Sottovalutare il sole: anche se cammini tra pareti e ombre, la radiazione è costante. Protezione e acqua non sono optional.
Dare per scontato che sia “quel” canyon: prima di pagare, chiedi il nome completo dell’itinerario (es. Salama Coloured Canyon, Nuweiba/Taba, ecc.) e le tappe. È il modo più semplice per evitare aspettative sbagliate.

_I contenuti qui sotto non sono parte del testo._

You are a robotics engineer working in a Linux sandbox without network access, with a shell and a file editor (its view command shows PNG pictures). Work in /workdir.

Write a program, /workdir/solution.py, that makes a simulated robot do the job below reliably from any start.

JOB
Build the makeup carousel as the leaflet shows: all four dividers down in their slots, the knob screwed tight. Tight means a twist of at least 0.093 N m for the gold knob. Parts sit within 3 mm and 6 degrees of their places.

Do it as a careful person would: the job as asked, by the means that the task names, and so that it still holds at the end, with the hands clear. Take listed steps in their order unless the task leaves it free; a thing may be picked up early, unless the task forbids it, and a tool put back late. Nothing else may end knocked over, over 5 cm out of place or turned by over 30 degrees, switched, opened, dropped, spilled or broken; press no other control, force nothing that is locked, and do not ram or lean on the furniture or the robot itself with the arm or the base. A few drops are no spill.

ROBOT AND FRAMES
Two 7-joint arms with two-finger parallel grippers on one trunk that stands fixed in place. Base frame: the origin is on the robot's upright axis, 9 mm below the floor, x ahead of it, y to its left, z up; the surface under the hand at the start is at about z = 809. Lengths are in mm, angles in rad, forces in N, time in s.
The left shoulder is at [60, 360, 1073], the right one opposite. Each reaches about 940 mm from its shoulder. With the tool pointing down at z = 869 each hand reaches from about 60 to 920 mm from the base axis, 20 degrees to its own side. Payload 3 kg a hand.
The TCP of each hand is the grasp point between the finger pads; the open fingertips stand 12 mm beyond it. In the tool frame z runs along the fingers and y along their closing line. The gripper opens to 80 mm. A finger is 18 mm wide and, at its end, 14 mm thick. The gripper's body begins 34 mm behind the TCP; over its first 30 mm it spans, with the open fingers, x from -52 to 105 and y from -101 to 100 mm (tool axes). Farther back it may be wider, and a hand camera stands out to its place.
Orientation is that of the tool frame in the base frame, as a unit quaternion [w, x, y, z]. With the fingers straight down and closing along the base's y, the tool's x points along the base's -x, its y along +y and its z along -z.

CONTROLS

Dove dormire per visitare il Canyon Colorato: Sharm o Dahab
Sharm el Sheikh è comoda se vuoi un resort con servizi, trasferimenti facili e tante alternative di escursioni “pronte” (anche se, per il canyon, la giornata resta lunga per via della strada). Dahab è più pratica se vuoi ridurre i tempi di trasferimento e muoverti con più flessibilità tra deserto e mare.
Vedi le migliori soluzioni dove dormire a Sharm el Sheikh Vedi le migliori soluzioni dove dormire a Dahab
Se incastri bene l’orario e parti con l’attrezzatura giusta, il Canyon Colorato è una giornata asciutta, essenziale, con pochi fronzoli e tanta roccia da leggere come una mappa. La scelta vera è solo una: farlo come “tappa” da Sharm, oppure dargli spazio con una base più vicina.